- Developer(s): Beautiful Game Studios Gusto Games (PS2, Xbox)
- Publisher(s): Eidos Interactive
- Series: Championship Manager
- Platform(s): Microsoft Windows PlayStation 2 Xbox
- Release: Microsoft WindowsUK: 18 March 2005; AU: 1 April 2005; PlayStation 2, Xbox EU: 13 May 2005; AU: 16 May 2005 (PS2);
- Genre(s): Sports
- Mode(s): Single player,

= Championship Manager 5 =

2005 video game

Championship Manager 5 is the fifth installment of the popular Championship Manager of football management simulation video games. It is the first game in the series to be developed by Beautiful Game Studios after the much publicised split between Eidos Interactive and Sports Interactive.

== Early difficulties ==

The game was originally due for release in October 2004; however, the release date slipped to March 2005 due to difficulties in coding the game from scratch. This allowed new rival, Sports Interactive's Football Manager 2005, a clear run to establish itself ahead of the release of Championship Manager 5. A release on the Macintosh platform was cancelled prior to release, again giving headway to its rival Football Manager, which was made available for Mac as standard on a dual format CD-ROM (with the PC Windows version).

Upon its release, the game contained an unusually high number of bugs.
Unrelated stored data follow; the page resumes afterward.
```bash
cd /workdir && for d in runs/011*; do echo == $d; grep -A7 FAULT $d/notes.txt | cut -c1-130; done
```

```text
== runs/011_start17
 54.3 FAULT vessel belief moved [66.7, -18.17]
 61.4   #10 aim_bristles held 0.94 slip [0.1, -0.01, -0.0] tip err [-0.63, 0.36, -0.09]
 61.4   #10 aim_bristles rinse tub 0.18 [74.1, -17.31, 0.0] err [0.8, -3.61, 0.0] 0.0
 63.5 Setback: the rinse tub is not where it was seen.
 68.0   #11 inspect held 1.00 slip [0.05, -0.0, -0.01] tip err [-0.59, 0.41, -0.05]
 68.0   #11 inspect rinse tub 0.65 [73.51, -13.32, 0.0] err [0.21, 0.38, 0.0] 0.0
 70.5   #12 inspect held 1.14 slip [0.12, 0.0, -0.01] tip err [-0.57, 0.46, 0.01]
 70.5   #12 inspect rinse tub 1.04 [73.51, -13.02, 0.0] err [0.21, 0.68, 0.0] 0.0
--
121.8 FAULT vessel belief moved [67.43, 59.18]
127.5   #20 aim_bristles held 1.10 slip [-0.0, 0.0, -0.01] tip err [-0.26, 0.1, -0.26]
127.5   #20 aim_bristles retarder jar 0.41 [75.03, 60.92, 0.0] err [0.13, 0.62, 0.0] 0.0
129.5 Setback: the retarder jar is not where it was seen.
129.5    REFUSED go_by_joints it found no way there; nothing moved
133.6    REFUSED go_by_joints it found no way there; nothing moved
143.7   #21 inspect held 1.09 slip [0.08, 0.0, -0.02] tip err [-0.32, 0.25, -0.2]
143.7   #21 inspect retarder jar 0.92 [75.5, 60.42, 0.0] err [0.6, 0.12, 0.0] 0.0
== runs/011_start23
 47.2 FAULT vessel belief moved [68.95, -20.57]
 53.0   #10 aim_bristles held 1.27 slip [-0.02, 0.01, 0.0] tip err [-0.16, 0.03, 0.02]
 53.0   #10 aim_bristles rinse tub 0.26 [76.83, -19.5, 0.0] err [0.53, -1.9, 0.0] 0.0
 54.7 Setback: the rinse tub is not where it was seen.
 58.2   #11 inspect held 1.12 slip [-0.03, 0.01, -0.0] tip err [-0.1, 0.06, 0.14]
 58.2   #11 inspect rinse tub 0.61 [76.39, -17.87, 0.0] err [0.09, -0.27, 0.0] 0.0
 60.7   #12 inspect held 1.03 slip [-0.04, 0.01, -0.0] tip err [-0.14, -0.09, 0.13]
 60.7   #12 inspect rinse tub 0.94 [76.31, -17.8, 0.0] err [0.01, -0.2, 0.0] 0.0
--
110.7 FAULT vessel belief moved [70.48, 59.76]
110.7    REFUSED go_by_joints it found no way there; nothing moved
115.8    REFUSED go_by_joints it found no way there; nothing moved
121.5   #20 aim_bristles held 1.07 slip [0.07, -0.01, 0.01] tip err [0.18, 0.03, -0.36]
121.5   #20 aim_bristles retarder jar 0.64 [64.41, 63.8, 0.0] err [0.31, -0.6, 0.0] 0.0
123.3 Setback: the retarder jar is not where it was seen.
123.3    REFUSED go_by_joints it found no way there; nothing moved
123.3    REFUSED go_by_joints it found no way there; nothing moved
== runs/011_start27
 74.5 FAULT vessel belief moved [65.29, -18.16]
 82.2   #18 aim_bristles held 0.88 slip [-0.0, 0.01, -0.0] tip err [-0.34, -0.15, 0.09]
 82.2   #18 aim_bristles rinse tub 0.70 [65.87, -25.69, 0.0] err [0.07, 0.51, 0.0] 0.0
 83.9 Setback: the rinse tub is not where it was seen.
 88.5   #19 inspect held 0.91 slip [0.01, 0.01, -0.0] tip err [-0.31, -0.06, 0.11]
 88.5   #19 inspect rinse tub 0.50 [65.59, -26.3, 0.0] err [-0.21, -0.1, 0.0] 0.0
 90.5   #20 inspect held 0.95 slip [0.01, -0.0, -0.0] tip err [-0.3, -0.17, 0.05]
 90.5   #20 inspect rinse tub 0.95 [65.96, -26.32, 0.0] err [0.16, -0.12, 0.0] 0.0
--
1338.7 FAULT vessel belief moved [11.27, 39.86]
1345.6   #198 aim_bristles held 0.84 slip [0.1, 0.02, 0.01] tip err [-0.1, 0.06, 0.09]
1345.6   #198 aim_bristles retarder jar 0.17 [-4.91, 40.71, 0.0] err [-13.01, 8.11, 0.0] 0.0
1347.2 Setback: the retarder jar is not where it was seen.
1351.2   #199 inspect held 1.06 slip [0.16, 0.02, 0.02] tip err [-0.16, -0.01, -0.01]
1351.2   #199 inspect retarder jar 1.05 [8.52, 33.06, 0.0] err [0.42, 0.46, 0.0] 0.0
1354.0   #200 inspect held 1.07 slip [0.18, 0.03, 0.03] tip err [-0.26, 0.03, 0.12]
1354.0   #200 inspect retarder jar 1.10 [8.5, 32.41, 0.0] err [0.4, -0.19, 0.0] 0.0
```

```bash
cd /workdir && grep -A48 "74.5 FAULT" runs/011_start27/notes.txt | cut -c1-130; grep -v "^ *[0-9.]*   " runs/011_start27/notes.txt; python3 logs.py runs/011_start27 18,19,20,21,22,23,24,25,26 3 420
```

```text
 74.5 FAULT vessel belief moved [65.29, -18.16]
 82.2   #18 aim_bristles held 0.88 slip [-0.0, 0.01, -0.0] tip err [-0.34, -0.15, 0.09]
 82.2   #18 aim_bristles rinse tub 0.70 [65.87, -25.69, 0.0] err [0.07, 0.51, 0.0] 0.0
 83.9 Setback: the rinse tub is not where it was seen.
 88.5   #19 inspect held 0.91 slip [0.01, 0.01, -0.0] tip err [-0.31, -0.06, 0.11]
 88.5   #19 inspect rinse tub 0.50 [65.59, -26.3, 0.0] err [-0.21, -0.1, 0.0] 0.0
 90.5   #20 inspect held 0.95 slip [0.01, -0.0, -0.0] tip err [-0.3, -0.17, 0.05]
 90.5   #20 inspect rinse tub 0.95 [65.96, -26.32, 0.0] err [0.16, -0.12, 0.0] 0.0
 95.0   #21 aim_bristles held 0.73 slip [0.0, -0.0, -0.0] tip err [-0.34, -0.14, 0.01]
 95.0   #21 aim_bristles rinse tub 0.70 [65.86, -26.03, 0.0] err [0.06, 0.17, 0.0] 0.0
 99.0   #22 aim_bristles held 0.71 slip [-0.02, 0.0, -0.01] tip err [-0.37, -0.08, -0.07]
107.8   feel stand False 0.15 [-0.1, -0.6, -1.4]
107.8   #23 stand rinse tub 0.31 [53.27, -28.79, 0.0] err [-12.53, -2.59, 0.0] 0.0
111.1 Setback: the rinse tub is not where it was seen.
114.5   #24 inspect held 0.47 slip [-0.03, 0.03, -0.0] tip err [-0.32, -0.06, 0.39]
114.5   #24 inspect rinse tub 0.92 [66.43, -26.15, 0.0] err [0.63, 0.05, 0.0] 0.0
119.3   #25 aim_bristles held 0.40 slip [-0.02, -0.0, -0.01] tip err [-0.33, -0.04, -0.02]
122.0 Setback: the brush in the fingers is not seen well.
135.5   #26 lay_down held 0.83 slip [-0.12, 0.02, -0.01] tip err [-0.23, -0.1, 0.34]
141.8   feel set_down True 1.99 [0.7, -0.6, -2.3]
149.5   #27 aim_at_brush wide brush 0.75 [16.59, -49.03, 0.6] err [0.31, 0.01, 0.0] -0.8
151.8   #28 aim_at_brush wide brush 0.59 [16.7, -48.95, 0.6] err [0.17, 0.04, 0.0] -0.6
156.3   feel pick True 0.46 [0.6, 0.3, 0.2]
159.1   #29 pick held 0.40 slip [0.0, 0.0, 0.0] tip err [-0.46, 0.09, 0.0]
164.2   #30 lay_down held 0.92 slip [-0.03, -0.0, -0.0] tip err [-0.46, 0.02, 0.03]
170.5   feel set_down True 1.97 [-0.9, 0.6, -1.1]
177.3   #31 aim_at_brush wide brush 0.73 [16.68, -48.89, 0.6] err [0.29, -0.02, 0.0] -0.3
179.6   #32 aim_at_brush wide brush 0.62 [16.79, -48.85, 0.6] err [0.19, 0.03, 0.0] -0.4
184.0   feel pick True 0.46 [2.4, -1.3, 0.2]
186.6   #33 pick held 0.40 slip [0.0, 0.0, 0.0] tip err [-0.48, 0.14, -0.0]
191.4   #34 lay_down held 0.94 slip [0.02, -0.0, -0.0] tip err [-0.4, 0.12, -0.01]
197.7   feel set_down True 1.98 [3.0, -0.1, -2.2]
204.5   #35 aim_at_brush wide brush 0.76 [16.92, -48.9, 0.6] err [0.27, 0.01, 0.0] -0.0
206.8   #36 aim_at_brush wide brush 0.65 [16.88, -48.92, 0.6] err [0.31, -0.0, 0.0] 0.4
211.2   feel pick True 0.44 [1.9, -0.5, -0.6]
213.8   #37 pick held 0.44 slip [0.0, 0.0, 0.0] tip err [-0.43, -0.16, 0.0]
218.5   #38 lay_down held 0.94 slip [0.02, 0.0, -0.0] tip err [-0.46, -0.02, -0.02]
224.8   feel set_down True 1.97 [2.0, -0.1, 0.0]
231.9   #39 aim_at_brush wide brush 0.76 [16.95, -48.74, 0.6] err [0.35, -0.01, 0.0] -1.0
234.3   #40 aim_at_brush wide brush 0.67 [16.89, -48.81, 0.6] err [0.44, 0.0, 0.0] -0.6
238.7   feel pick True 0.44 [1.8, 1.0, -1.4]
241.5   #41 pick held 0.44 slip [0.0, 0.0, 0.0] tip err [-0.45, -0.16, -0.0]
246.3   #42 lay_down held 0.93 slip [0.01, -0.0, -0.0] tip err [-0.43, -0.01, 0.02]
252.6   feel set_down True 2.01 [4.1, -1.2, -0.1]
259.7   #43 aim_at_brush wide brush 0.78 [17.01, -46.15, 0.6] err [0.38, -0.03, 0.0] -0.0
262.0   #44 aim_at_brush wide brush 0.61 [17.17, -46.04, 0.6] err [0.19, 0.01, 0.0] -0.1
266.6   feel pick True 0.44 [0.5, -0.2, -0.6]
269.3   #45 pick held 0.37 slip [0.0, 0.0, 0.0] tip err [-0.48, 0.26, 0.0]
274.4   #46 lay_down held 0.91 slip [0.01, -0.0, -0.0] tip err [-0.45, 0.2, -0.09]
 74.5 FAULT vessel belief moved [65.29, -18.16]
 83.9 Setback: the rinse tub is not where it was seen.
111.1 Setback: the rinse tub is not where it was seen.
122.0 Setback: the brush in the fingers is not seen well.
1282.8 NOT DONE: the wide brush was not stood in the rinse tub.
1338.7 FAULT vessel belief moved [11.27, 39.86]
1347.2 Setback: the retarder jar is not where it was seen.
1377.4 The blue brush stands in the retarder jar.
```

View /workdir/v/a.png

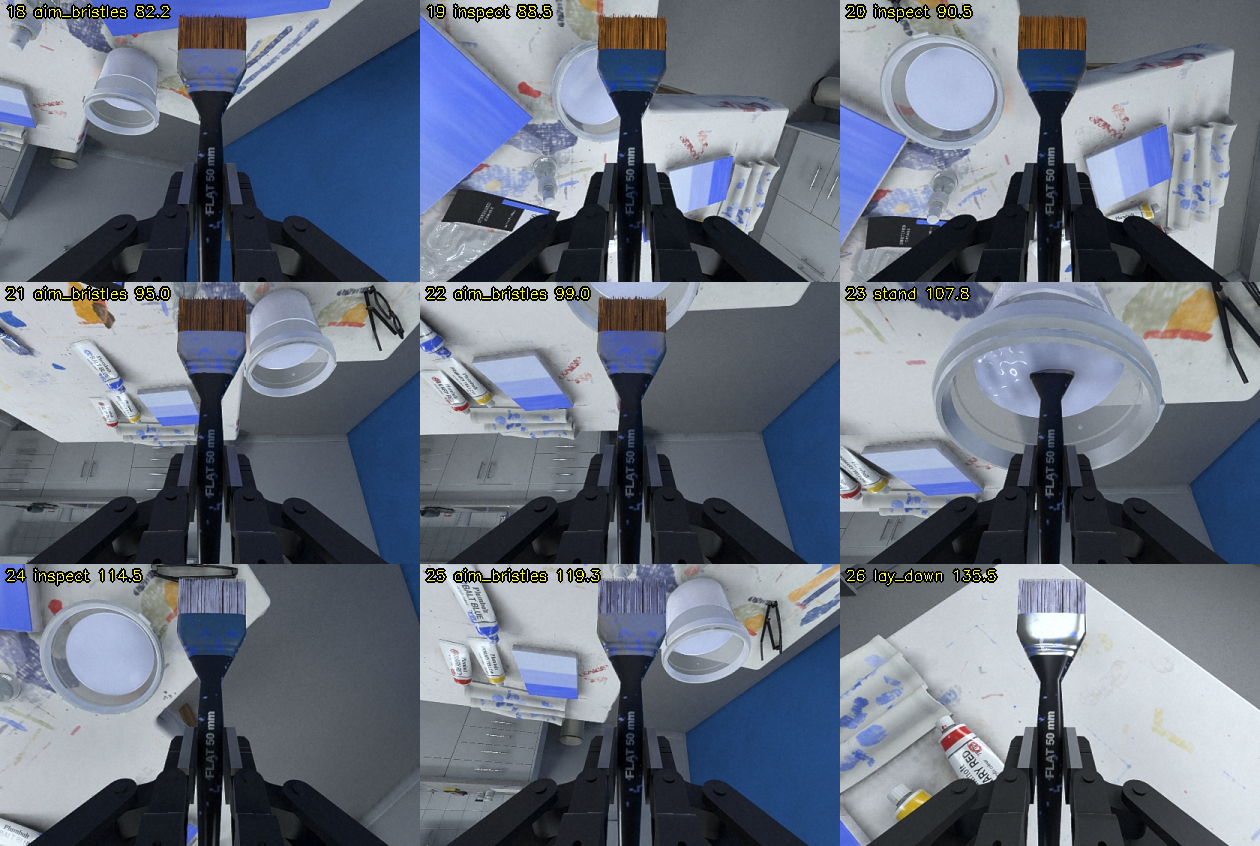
Even though Beautiful Game Studios published a downloadable patch on the day of release, many users felt that Championship Manager 5 was unplayable. Key problems included difficulties transferring players (either in or out of a club) and a very unrealistic match engine. Perhaps one of the biggest issues discovered by people purchasing Championship Manager 5 was that the player database was not particularly reliable. The database had been made "for the fans by the fans" in previous games and was probably the biggest strength of the Championship Manager brand. Beautiful Game Studios had employed a professional firm to create much of the player database and they had apparently failed despite the best efforts of the in-house research team.

Other issues arose shortly after CM5 was released. Features like hotseat multiplayer games, which had been confirmed as being included in the game, disappointed some by their absence when the game arrived. Other small things such as player histories were also missing from the final product. Two patches are available that contain significant improvements to the game.

== Console versions ==

A scaled-down version of Championship Manager 5 was released on Xbox and PlayStation 2 in March 2005 along with a PlayStation Portable version, simply called Championship Manager. These are known to contain many of the same bugs and data errors as the PC version. All three console versions were developed by Gusto Games.